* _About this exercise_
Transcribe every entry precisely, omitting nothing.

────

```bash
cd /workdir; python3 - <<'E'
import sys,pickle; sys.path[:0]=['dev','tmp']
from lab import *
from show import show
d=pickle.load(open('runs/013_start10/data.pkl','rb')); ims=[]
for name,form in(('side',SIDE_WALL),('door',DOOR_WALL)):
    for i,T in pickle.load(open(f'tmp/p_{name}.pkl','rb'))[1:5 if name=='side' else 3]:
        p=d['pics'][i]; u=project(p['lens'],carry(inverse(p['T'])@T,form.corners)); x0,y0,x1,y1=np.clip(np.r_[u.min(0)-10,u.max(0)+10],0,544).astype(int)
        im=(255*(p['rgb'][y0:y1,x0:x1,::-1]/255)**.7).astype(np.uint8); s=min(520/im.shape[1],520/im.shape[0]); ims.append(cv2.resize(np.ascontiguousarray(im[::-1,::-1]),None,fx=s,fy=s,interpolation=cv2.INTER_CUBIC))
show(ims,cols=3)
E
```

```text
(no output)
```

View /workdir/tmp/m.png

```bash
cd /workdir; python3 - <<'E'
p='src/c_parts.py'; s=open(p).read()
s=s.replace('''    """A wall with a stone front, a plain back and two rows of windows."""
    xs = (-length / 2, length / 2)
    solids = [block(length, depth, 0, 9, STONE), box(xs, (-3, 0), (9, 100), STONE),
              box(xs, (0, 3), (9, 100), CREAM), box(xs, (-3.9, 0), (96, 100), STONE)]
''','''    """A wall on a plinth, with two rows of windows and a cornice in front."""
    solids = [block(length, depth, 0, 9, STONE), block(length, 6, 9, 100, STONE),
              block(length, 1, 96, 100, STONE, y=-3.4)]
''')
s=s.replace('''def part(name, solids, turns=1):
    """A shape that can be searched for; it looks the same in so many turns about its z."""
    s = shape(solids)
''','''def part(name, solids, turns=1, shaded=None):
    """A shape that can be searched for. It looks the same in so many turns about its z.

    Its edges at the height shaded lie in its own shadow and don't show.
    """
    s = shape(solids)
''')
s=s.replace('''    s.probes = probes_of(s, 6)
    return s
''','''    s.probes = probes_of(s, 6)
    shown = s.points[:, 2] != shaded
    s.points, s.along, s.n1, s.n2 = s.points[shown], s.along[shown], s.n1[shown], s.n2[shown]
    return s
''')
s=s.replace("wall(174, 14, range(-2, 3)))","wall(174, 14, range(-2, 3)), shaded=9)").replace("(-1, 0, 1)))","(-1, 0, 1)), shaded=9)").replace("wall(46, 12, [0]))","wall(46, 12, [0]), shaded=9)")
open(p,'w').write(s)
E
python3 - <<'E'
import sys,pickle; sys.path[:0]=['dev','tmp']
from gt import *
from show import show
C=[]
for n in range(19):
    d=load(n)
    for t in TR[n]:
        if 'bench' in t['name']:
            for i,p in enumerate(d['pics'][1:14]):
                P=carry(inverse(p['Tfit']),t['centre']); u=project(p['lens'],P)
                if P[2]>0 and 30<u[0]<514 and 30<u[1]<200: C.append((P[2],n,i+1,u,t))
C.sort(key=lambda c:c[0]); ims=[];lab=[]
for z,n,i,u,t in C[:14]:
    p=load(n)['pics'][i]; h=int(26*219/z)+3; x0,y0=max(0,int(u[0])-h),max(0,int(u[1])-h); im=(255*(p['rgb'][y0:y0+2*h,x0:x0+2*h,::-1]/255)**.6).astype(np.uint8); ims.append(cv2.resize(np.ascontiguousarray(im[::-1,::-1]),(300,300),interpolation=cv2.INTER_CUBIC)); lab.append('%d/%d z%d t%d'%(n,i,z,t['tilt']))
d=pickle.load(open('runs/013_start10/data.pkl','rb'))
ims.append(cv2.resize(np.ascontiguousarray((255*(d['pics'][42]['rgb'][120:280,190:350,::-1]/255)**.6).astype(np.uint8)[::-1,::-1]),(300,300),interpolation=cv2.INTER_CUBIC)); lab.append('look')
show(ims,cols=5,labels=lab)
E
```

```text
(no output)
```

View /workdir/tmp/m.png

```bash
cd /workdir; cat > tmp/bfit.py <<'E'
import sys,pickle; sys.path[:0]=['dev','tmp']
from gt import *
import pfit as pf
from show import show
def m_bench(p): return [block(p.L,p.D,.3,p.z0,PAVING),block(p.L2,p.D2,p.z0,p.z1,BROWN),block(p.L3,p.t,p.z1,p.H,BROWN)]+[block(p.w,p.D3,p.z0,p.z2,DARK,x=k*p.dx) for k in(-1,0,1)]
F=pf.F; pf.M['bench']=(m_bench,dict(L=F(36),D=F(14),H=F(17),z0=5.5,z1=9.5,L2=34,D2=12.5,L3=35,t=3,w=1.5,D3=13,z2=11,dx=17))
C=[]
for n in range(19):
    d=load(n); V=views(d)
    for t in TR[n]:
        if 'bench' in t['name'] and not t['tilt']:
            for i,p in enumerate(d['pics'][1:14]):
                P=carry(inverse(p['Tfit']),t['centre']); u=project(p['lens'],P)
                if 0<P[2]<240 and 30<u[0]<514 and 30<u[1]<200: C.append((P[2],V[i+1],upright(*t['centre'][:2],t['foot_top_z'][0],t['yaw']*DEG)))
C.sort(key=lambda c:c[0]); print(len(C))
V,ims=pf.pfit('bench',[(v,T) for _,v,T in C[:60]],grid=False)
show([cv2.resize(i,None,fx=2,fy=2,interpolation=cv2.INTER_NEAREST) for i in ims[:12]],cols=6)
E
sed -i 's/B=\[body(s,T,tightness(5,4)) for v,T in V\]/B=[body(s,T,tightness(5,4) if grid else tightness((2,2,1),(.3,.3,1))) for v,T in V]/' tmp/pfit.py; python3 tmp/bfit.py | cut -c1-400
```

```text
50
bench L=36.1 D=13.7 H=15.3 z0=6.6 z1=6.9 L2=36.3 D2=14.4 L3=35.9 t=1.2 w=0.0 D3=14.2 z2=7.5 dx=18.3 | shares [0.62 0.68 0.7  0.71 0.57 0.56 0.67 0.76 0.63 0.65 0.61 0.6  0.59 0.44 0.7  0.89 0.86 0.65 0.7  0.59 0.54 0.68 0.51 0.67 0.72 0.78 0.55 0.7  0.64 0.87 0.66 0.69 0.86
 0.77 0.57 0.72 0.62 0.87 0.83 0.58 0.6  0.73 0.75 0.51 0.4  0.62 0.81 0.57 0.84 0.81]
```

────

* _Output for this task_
```bash
cd /workdir; python3 - <<'E'
import sys,pickle; sys.path[:0]=['dev','tmp']
from lab import *
from show import show
d=pickle.load(open('runs/013_start10/data.pkl','rb')); ims=[]
for name,form in(('side',SIDE_WALL),('door',DOOR_WALL)):
    for i,T in pickle.load(open(f'tmp/p_{name}.pkl','rb'))[1:5 if name=='side' else 3]:
        p=d['pics'][i]; u=project(p['lens'],carry(inverse(p['T'])@T,form.corners)); x0,y0,x1,y1=np.clip(np.r_[u.min(0)-10,u.max(0)+10],0,544).astype(int)
        im=(255*(p['rgb'][y0:y1,x0:x1,::-1]/255)**.7).astype(np.uint8); s=min(520/im.shape[1],520/im.shape[0]); ims.append(cv2.resize(np.ascontiguousarray(im[::-1,::-1]),None,fx=s,fy=s,interpolation=cv2.INTER_CUBIC))
show(ims,cols=3)
E
```

```text
(no output)
```

View /workdir/tmp/m.png

```bash
cd /workdir; python3 - <<'E'
p='src/c_parts.py'; s=open(p).read()
s=s.replace('''    """A wall with a stone front, a plain back and two rows of windows."""
    xs = (-length / 2, length / 2)
    solids = [block(length, depth, 0, 9, STONE), box(xs, (-3, 0), (9, 100), STONE),
              box(xs, (0, 3), (9, 100), CREAM), box(xs, (-3.9, 0), (96, 100), STONE)]
''','''    """A wall on a plinth, with two rows of windows and a cornice in front."""
    solids = [block(length, depth, 0, 9, STONE), block(length, 6, 9, 100, STONE),
              block(length, 1, 96, 100, STONE, y=-3.4)]
''')
s=s.replace('''def part(name, solids, turns=1):
    """A shape that can be searched for; it looks the same in so many turns about its z."""
    s = shape(solids)
''','''def part(name, solids, turns=1, shaded=None):
    """A shape that can be searched for. It looks the same in so many turns about its z.

    Its edges at the height shaded lie in its own shadow and don't show.
    """
    s = shape(solids)
''')
s=s.replace('''    s.probes = probes_of(s, 6)
    return s
''','''    s.probes = probes_of(s, 6)
    shown = s.points[:, 2] != shaded
    s.points, s.along, s.n1, s.n2 = s.points[shown], s.along[shown], s.n1[shown], s.n2[shown]
    return s
''')
s=s.replace("wall(174, 14, range(-2, 3)))","wall(174, 14, range(-2, 3)), shaded=9)").replace("(-1, 0, 1)))","(-1, 0, 1)), shaded=9)").replace("wall(46, 12, [0]))","wall(46, 12, [0]), shaded=9)")
open(p,'w').write(s)
E
python3 - <<'E'
import sys,pickle; sys.path[:0]=['dev','tmp']
from gt import *
from show import show
C=[]
for n in range(19):
    d=load(n)
    for t in TR[n]:
        if 'bench' in t['name']:
            for i,p in enumerate(d['pics'][1:14]):
                P=carry(inverse(p['Tfit']),t['centre']); u=project(p['lens'],P)
                if P[2]>0 and 30<u[0]<514 and 30<u[1]<200: C.append((P[2],n,i+1,u,t))
C.sort(key=lambda c:c[0]); ims=[];lab=[]
for z,n,i,u,t in C[:14]:
    p=load(n)['pics'][i]; h=int(26*219/z)+3; x0,y0=max(0,int(u[0])-h),max(0,int(u[1])-h); im=(255*(p['rgb'][y0:y0+2*h,x0:x0+2*h,::-1]/255)**.6).astype(np.uint8); ims.append(cv2.resize(np.ascontiguousarray(im[::-1,::-1]),(300,300),interpolation=cv2.INTER_CUBIC)); lab.append('%d/%d z%d t%d'%(n,i,z,t['tilt']))
d=pickle.load(open('runs/013_start10/data.pkl','rb'))
ims.append(cv2.resize(np.ascontiguousarray((255*(d['pics'][42]['rgb'][120:280,190:350,::-1]/255)**.6).astype(np.uint8)[::-1,::-1]),(300,300),interpolation=cv2.INTER_CUBIC)); lab.append('look')
show(ims,cols=5,labels=lab)
E
```

```text
(no output)
```

View /workdir/tmp/m.png

```bash
cd /workdir; cat > tmp/bfit.py <<'E'
import sys,pickle; sys.path[:0]=['dev','tmp']
from gt import *
import pfit as pf
from show import show
def m_bench(p): return [block(p.L,p.D,.3,p.z0,PAVING),block(p.L2,p.D2,p.z0,p.z1,BROWN),block(p.L3,p.t,p.z1,p.H,BROWN)]+[block(p.w,p.D3,p.z0,p.z2,DARK,x=k*p.dx) for k in(-1,0,1)]
F=pf.F; pf.M['bench']=(m_bench,dict(L=F(36),D=F(14),H=F(17),z0=5.5,z1=9.5,L2=34,D2=12.5,L3=35,t=3,w=1.5,D3=13,z2=11,dx=17))
C=[]
for n in range(19):
    d=load(n); V=views(d)
    for t in TR[n]:
        if 'bench' in t['name'] and not t['tilt']:
            for i,p in enumerate(d['pics'][1:14]):
                P=carry(inverse(p['Tfit']),t['centre']); u=project(p['lens'],P)
                if 0<P[2]<240 and 30<u[0]<514 and 30<u[1]<200: C.append((P[2],V[i+1],upright(*t['centre'][:2],t['foot_top_z'][0],t['yaw']*DEG)))
C.sort(key=lambda c:c[0]); print(len(C))
V,ims=pf.pfit('bench',[(v,T) for _,v,T in C[:60]],grid=False)
show([cv2.resize(i,None,fx=2,fy=2,interpolation=cv2.INTER_NEAREST) for i in ims[:12]],cols=6)
E
sed -i 's/B=\[body(s,T,tightness(5,4)) for v,T in V\]/B=[body(s,T,tightness(5,4) if grid else tightness((2,2,1),(.3,.3,1))) for v,T in V]/' tmp/pfit.py; python3 tmp/bfit.py | cut -c1-400
```

```text
50
bench L=36.1 D=13.7 H=15.3 z0=6.6 z1=6.9 L2=36.3 D2=14.4 L3=35.9 t=1.2 w=0.0 D3=14.2 z2=7.5 dx=18.3 | shares [0.62 0.68 0.7  0.71 0.57 0.56 0.67 0.76 0.63 0.65 0.61 0.6  0.59 0.44 0.7  0.89 0.86 0.65 0.7  0.59 0.54 0.68 0.51 0.67 0.72 0.78 0.55 0.7  0.64 0.87 0.66 0.69 0.86
 0.77 0.57 0.72 0.62 0.87 0.83 0.58 0.6  0.73 0.75 0.51 0.4  0.62 0.81 0.57 0.84 0.81]
```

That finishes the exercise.